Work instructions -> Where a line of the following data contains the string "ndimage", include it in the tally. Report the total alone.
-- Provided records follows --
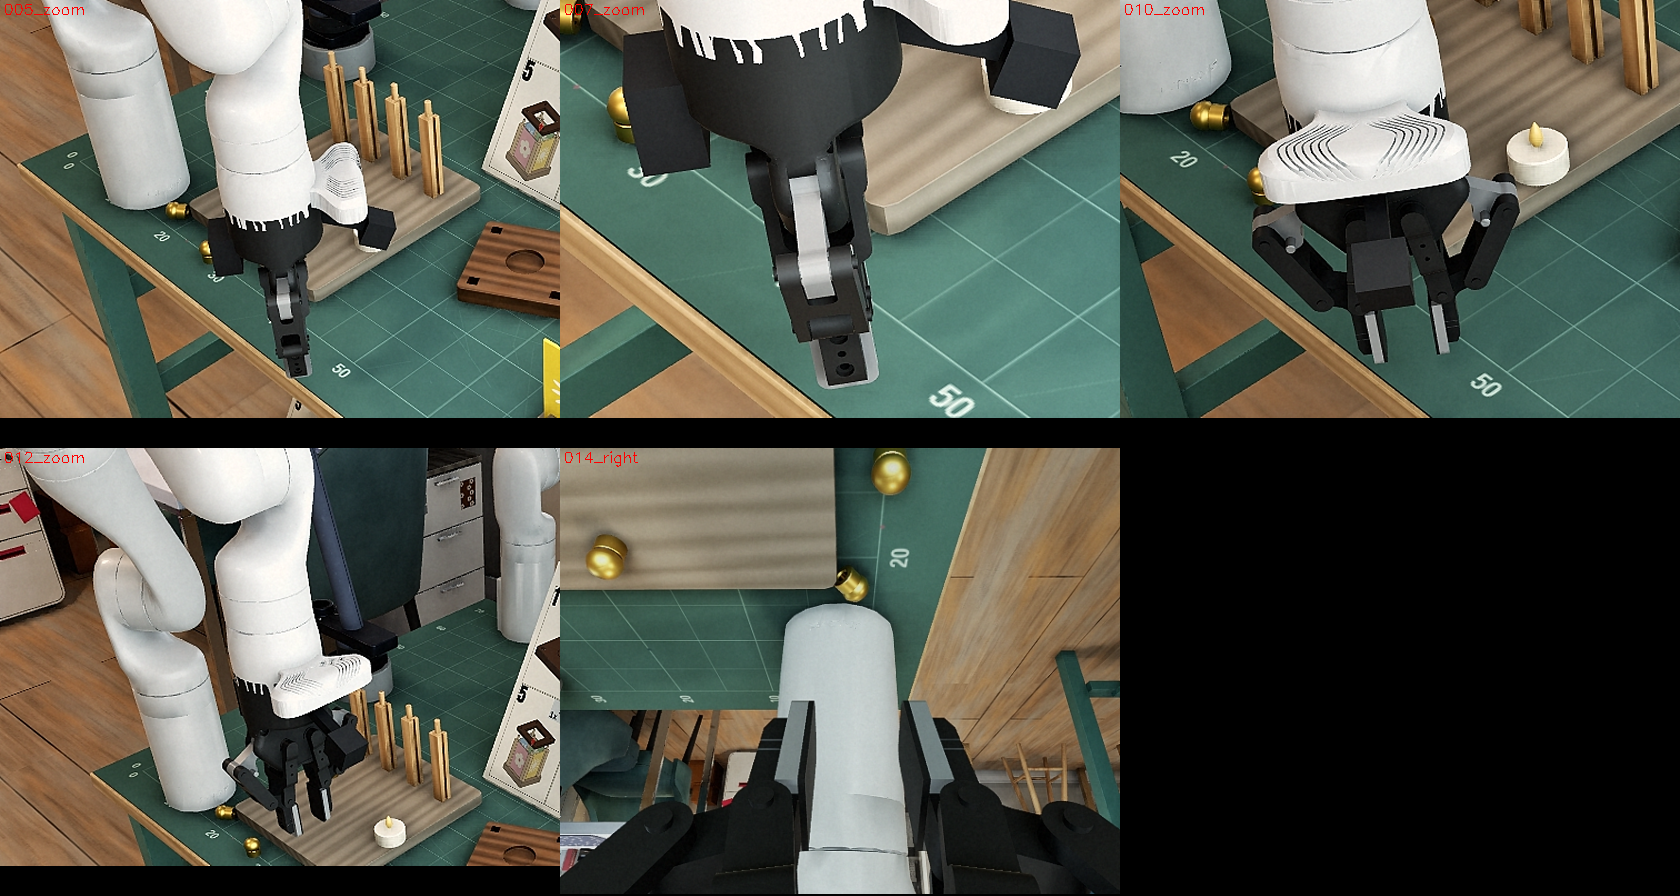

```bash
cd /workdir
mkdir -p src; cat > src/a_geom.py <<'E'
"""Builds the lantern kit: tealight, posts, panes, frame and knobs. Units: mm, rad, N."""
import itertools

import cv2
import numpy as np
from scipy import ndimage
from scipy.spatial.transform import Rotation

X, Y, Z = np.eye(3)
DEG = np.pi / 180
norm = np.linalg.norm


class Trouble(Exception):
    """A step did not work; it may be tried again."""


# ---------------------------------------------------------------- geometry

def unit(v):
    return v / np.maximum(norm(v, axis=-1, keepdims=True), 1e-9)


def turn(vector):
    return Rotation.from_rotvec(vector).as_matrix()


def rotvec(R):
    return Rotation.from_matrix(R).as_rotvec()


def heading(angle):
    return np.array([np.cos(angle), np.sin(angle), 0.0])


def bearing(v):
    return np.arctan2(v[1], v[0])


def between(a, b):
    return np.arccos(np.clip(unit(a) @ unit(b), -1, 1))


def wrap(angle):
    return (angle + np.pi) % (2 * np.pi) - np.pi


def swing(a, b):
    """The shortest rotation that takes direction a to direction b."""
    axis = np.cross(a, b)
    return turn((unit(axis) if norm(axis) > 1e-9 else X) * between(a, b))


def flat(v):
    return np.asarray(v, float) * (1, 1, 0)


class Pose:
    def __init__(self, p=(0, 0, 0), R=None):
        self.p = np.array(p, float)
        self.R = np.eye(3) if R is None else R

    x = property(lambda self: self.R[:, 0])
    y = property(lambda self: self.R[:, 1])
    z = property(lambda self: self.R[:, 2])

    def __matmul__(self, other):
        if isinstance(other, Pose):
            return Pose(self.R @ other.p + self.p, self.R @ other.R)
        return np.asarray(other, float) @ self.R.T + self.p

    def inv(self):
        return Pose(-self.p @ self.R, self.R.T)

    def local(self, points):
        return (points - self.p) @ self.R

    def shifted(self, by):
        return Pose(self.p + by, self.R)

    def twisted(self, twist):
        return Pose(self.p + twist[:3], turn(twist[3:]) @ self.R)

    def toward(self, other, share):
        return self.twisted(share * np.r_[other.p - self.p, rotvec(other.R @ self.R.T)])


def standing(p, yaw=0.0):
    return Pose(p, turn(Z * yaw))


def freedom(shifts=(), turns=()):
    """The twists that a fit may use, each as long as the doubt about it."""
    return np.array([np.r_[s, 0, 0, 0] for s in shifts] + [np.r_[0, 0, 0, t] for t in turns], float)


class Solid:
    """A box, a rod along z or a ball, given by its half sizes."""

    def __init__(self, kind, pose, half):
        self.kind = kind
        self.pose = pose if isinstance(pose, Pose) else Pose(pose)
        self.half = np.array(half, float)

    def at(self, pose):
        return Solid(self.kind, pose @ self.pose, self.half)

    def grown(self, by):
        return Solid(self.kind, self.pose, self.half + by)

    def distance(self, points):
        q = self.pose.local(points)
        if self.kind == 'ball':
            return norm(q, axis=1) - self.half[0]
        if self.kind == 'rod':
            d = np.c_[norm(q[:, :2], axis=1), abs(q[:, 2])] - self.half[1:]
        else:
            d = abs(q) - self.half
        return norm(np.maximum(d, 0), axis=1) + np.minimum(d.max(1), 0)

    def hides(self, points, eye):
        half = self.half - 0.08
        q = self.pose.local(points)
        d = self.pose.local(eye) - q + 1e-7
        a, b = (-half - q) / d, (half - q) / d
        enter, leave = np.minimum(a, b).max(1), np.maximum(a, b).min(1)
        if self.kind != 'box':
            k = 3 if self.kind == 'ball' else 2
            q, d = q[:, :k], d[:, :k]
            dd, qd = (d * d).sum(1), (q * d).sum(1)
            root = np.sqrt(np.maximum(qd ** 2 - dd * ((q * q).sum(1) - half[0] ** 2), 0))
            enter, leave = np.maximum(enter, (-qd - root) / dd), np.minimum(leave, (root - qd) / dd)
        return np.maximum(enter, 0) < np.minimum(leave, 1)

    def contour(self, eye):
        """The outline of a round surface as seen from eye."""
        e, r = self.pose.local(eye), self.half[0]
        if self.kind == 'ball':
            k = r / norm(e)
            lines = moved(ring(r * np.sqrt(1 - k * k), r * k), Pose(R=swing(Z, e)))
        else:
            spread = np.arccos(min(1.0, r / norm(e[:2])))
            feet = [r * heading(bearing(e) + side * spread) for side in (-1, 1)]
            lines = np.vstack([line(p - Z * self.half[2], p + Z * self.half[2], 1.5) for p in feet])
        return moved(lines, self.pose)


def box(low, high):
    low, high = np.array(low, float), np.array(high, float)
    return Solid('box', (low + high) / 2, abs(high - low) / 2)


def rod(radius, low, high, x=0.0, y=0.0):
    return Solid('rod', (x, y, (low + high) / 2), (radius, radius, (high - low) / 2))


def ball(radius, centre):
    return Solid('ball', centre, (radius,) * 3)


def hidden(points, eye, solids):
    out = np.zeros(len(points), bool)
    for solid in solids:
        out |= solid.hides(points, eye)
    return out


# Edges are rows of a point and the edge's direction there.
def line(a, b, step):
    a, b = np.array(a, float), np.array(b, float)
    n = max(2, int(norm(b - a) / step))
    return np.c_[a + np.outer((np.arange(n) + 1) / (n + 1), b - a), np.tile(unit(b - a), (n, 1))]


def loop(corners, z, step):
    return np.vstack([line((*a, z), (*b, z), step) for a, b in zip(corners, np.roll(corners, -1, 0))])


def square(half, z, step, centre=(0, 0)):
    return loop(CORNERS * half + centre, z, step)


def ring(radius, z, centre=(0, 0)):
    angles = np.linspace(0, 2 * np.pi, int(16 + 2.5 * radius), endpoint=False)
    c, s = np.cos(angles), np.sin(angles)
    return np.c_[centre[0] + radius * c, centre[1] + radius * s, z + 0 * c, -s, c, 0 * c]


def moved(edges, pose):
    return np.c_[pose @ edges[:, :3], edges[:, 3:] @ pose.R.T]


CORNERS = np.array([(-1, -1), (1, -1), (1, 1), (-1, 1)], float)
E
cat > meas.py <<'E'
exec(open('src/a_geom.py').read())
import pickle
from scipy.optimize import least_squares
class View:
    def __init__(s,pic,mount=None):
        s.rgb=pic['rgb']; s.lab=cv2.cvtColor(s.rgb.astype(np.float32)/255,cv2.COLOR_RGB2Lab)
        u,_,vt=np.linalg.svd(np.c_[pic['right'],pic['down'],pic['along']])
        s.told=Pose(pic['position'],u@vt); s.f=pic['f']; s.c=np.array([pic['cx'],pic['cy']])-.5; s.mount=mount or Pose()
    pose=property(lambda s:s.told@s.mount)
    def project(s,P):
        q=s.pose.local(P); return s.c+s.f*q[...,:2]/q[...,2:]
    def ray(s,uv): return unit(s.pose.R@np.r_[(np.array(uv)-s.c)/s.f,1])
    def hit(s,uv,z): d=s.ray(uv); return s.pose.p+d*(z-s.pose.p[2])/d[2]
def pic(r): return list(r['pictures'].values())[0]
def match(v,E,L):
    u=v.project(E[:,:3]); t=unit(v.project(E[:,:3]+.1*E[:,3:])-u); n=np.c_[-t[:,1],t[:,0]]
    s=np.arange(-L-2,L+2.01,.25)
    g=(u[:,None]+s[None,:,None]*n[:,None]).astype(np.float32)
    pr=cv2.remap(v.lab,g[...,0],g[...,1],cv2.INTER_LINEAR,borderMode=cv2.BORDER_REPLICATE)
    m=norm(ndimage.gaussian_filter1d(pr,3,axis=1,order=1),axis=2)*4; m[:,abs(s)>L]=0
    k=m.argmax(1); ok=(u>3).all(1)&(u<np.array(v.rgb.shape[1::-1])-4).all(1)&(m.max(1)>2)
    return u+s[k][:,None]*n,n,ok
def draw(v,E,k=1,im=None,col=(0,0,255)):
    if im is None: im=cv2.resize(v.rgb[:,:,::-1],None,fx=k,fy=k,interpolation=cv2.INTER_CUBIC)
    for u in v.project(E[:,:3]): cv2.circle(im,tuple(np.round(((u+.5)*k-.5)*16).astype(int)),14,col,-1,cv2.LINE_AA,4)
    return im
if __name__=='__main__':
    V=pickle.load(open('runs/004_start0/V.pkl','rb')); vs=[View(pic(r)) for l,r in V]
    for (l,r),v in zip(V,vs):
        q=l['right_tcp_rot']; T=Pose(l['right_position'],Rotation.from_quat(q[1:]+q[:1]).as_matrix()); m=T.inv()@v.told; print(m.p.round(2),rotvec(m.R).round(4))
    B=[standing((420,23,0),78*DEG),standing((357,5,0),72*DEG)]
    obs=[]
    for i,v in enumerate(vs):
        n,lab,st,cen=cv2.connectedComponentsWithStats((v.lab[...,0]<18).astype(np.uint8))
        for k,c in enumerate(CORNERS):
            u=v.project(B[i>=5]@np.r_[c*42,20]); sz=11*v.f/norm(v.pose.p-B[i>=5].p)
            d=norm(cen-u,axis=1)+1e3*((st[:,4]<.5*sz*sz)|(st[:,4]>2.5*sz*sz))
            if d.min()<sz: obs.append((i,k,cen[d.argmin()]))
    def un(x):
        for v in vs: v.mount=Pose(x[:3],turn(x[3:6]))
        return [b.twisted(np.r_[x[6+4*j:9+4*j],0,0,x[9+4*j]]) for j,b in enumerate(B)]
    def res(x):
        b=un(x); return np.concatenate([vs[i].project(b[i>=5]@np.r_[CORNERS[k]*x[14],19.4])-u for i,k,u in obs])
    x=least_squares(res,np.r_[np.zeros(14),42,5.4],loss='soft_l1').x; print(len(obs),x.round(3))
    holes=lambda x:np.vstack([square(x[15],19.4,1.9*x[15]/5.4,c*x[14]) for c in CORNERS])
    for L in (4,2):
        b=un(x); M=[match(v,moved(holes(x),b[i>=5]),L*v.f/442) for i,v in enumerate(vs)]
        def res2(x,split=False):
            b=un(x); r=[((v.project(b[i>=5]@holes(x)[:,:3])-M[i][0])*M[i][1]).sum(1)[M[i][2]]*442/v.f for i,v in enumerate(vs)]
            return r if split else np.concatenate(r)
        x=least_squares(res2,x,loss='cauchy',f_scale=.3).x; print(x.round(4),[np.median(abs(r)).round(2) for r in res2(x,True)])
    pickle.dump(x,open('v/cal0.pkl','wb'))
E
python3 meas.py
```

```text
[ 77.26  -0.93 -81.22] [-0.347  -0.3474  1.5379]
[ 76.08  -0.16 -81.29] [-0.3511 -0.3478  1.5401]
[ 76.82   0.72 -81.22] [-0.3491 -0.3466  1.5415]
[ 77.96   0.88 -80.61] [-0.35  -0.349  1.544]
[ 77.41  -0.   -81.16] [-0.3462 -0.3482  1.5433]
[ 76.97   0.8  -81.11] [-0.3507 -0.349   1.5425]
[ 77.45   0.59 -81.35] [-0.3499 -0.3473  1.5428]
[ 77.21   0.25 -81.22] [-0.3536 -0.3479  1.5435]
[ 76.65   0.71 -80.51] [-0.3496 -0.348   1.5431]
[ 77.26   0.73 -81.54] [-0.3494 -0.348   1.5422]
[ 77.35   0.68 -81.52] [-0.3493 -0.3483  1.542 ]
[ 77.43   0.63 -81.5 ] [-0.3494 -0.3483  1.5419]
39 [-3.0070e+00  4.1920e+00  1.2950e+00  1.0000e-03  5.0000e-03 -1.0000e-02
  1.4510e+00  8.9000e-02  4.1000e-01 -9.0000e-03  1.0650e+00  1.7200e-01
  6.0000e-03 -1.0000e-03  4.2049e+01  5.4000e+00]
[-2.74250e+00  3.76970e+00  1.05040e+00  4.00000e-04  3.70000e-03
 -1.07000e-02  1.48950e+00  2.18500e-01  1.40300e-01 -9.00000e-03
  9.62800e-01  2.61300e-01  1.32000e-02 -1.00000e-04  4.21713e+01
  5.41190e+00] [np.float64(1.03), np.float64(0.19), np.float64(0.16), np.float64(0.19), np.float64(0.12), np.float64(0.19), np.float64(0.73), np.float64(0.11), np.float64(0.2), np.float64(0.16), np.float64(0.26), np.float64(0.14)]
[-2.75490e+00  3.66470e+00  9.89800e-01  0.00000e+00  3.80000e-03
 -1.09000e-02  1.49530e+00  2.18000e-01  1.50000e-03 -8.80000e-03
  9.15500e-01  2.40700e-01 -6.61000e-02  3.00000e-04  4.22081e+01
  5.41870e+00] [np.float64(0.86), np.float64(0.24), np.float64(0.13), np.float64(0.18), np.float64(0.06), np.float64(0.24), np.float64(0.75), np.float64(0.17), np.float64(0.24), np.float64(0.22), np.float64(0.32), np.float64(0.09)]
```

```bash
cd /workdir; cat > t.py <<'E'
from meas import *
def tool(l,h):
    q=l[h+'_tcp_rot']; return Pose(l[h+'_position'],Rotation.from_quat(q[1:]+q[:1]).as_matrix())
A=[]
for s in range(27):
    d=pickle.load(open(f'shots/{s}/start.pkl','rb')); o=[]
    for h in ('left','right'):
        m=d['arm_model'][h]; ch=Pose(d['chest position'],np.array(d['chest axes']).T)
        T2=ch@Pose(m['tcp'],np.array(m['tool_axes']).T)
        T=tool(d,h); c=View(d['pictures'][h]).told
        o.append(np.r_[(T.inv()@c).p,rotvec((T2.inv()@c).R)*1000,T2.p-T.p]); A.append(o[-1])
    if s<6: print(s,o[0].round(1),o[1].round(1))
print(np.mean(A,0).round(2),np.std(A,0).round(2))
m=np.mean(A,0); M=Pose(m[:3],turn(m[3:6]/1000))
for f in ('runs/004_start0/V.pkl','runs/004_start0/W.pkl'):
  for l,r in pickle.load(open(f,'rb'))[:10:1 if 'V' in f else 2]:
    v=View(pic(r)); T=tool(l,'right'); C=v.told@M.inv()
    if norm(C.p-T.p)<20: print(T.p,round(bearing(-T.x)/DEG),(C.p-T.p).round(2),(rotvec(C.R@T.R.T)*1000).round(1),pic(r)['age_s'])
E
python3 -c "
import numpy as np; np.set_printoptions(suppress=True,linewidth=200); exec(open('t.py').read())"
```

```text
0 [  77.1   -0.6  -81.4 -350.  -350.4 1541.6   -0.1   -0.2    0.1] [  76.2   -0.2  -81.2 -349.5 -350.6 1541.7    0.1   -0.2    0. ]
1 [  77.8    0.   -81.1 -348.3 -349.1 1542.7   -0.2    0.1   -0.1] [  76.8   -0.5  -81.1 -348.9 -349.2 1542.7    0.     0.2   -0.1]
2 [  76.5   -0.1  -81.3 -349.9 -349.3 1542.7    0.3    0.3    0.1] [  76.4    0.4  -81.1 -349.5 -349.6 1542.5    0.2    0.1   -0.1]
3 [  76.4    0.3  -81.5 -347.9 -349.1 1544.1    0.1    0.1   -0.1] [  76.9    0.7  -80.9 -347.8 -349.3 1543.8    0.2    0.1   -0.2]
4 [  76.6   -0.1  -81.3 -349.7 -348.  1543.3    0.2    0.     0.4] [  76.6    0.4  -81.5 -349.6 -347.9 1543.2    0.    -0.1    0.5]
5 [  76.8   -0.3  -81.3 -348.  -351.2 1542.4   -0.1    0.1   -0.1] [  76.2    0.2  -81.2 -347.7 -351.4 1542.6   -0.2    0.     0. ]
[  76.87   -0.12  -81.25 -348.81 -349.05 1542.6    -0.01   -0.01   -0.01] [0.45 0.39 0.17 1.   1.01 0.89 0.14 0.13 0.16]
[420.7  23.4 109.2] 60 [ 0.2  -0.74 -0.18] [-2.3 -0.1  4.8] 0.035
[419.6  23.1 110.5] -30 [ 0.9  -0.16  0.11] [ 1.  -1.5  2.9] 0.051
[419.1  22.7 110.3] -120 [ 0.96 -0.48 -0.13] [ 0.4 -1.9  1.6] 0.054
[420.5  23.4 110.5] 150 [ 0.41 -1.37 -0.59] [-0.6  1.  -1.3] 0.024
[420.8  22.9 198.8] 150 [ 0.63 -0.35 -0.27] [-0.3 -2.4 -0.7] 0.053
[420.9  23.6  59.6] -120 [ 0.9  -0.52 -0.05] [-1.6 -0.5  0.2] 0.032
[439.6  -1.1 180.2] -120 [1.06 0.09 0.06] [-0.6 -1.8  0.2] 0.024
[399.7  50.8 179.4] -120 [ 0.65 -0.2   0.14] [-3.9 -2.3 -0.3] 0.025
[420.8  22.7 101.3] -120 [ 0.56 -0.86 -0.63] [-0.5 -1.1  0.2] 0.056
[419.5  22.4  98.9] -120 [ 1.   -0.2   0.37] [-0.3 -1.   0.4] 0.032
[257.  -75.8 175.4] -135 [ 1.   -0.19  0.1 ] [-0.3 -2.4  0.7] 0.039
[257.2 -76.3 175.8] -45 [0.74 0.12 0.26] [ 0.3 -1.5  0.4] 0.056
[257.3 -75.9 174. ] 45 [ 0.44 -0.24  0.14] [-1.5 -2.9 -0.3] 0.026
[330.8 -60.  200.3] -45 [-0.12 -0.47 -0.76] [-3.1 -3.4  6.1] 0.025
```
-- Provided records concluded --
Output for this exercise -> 2